SINGAPORE – Singapore’s job market weakened in the first quarter of 2026 as vacancies fell and retrenchments hit the highest since the third quarter of 2023.
According to the Ministry of Manpower’s (MOM) finalised data in its Labour Market Report, the number of job vacancies fell from 77,700 in December 2025 to 73,300 in March 2026. This compares with 80,100 vacancies in March 2025.
The ministry noted the decline was driven mainly by reduced job openings for non-professionals, managers, executives and technicians.
As demand for skilled workers rose, job vacancies for professionals, managers, executives and technicians rose in March 2026. For instance, the number of job vacancies in financial services increased from 4,300 in the previous quarter to 5,800 in March.
Overall, there were 1.46 job vacancies for every unemployed person in March 2026, as compared with 1.58 vacancies in December 2025.
The number of retrenchments stood at 3,830 in the first three months of 2026, up from 3,690 in the last quarter of 2025.
This is the highest quarterly figure since the third quarter of 2023, when 4,110 people were retrenched. On a yearly basis, the figure is the highest since the first quarter of 2017 which saw 4,000 retrenchments.
Degree holders saw the sharpest rise in retrenchments in the first three months of 2026, from 2.6 to 3.1 per 1,000 resident employees, MOM said.

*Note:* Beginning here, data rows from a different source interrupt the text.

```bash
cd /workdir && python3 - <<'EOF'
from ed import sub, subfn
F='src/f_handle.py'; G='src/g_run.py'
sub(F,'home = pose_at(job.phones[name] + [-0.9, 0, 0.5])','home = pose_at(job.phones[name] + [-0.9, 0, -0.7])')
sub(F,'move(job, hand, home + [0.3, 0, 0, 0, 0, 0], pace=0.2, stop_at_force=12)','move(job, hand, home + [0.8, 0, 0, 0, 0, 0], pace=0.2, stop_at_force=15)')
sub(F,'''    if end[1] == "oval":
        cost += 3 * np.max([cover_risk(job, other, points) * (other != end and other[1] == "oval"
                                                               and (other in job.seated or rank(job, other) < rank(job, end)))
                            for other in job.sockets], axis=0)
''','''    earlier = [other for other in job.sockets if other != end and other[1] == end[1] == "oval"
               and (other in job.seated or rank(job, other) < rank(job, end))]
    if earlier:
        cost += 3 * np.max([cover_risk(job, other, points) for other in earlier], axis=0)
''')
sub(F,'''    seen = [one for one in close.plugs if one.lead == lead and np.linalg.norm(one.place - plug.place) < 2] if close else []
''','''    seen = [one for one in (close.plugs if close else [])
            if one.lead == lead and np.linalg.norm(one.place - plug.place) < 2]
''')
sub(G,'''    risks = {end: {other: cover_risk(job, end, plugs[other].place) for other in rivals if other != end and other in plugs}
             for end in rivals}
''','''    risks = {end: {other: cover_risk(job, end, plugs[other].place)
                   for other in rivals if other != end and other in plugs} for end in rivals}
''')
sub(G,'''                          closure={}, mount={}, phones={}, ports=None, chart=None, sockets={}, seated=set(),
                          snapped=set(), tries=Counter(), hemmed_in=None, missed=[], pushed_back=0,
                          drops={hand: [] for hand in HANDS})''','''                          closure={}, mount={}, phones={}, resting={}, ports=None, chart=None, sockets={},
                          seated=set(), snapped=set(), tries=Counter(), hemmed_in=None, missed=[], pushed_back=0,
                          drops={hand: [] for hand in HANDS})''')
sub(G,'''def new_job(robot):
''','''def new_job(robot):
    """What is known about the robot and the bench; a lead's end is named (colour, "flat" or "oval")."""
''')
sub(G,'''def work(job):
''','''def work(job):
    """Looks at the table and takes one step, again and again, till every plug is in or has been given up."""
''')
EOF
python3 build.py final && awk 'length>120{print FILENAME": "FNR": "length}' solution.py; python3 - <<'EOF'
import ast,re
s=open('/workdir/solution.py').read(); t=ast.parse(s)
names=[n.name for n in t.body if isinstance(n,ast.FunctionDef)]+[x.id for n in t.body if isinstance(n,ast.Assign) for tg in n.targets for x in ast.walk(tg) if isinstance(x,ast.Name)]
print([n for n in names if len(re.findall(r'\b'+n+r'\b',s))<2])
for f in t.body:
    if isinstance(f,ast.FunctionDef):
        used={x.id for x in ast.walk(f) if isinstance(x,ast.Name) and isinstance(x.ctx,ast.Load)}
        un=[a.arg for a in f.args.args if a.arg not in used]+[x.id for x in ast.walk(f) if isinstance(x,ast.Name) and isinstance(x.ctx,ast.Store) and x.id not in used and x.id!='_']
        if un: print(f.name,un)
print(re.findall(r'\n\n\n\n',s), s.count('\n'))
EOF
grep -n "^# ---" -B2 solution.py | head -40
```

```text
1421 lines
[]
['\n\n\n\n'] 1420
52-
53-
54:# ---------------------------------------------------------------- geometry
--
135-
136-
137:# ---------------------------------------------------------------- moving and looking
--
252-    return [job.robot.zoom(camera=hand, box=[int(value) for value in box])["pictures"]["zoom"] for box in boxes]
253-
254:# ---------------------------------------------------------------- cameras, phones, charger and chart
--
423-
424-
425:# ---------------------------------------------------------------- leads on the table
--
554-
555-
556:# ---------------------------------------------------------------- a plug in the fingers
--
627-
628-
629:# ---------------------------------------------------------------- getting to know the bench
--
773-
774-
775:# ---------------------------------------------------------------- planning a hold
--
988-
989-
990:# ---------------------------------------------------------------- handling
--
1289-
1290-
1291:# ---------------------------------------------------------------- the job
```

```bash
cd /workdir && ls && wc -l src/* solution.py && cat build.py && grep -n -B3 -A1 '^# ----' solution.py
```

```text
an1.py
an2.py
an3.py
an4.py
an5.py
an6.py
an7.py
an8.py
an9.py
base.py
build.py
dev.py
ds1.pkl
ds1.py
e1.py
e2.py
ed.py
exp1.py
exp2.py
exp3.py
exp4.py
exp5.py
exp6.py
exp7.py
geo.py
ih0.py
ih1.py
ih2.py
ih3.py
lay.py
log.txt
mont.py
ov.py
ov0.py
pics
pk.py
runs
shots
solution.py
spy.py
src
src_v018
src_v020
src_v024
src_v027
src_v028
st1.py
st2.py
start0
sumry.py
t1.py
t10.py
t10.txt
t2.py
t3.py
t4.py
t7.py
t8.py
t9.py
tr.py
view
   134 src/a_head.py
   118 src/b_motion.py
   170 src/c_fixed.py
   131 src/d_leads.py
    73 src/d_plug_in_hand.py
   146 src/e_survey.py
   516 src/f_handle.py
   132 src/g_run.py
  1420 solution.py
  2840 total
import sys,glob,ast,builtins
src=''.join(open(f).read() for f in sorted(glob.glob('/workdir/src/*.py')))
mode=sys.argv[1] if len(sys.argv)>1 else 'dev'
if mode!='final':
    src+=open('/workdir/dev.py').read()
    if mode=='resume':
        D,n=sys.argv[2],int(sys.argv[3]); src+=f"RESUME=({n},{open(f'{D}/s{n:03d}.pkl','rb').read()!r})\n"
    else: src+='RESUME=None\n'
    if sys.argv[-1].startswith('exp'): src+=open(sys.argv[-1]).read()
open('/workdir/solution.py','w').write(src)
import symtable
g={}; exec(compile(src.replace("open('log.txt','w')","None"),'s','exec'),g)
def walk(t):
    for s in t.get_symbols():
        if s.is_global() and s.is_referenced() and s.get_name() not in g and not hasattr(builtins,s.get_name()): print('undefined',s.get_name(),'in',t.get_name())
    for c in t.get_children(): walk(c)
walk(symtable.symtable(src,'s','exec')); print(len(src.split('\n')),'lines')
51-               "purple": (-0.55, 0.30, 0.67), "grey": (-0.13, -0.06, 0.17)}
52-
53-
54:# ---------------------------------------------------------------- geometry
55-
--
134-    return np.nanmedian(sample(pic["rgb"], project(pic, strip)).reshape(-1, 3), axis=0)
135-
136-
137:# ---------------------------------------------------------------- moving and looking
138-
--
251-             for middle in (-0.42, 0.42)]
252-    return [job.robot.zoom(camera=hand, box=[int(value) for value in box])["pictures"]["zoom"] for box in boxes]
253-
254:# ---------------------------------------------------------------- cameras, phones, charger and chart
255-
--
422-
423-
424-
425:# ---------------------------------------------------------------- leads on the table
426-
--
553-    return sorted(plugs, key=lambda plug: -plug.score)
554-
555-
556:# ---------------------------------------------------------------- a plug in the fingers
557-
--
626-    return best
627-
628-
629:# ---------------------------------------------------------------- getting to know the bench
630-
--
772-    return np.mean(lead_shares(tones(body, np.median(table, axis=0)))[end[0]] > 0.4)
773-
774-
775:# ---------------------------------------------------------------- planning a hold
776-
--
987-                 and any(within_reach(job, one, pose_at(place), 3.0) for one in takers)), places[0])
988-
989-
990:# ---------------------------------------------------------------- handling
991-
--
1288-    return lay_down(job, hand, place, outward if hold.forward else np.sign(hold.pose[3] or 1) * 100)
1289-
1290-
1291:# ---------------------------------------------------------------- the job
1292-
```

This suggests that restructuring activity in the first quarter of 2026 remained concentrated among higher-educated workers, it noted, reflecting ongoing organisational restructuring in professional and knowledge-intensive sectors like manufacturing, financial services and professional services.
The ministry added that business reorganisation or restructuring, rather than cost-cutting, remained the main reason for retrenchment.
Post-retrenchment, the proportion of residents who found jobs within six months of being laid off continued to rise for the second quarter in a row, from 57.4 per cent in the final quarter of 2025 to 60.7 per cent in the first quarter of 2026.
MOM said: “Improvements were observed among professionals, managers, executives and technicians, degree holders and younger residents aged below 30, suggesting that retrenched workers continued to find employment within a reasonable timeframe.”
Also, more employees – 1,230 in the first quarter of 2026, up from 960 in the last quarter of 2025 – were placed on a short work-week or temporary layoff as employers sought to avoid retrenchments. The increase was most apparent in sectors such as construction and manufacturing, as well as among production and transport operators, cleaners and labourers.
Overall, Singapore’s labour market continued to expand in the first quarter of 2026, with employment growing by 9,400 – marking 18 consecutive quarters of growth since the fourth quarter of 2021.
Resident employment for Singaporeans and permanent residents grew by 5,400 jobs in the first quarter, up from 3,100 in the previous quarter, even as non-resident employment growth moderated.
Employment growth among Singaporeans and permanent residents was led by administrative and support services, and transportation and storage. Meanwhile, employment growth among foreign workers was supported by construction and manufacturing sectors.
The resident long-term unemployment rate held steady at 0.9 per cent in March, unchanged from the past two quarters.
MOM said retrenchments are “expected to stabilise”, with the proportion of firms intending to retrench dipping from 4.4 per cent in February to 3.6 per cent in March.
During a visit to Star Furniture on June 15, Manpower Minister Tan See Leng cited the MOM’s survey which found firms were three times more likely to redesign jobs and work processes than reduce headcount for hiring. He added that close to 400 individuals benefited from Workforce Singapore’s Career Conversion Programme to reskill workers or redesign roles, including those with AI components.
“This is exactly why helping workers to pick up new skills and adapt to changing job requirements matters so much,” he said.

Manpower Minister Tan See Leng (right) was given a tour of the Star Furniture warehouse on June 15, including a demonstration of a forklift that is powered by AI.
ST PHOTO: CHONG JUN LIANG
According to an MOM survey earlier in 2026, AI adoption rates were highest in digitally intensive and knowledge-based sectors such as information and communications, which stood at 74.1 per cent, followed by professional services (57.5 per cent) and financial and insurance services (56.4 per cent).
About 6.2 per cent of firms surveyed reported AI-related reductions in headcount or hiring, while 18.9 per cent of firms were more likely to report adjustments within existing jobs, including the redesign of job functions.
“AI adoption is beginning to shape labour market adjustments, but its impact so far appears to be greater on how jobs are performed than on whether jobs continue to exist,” said MOM.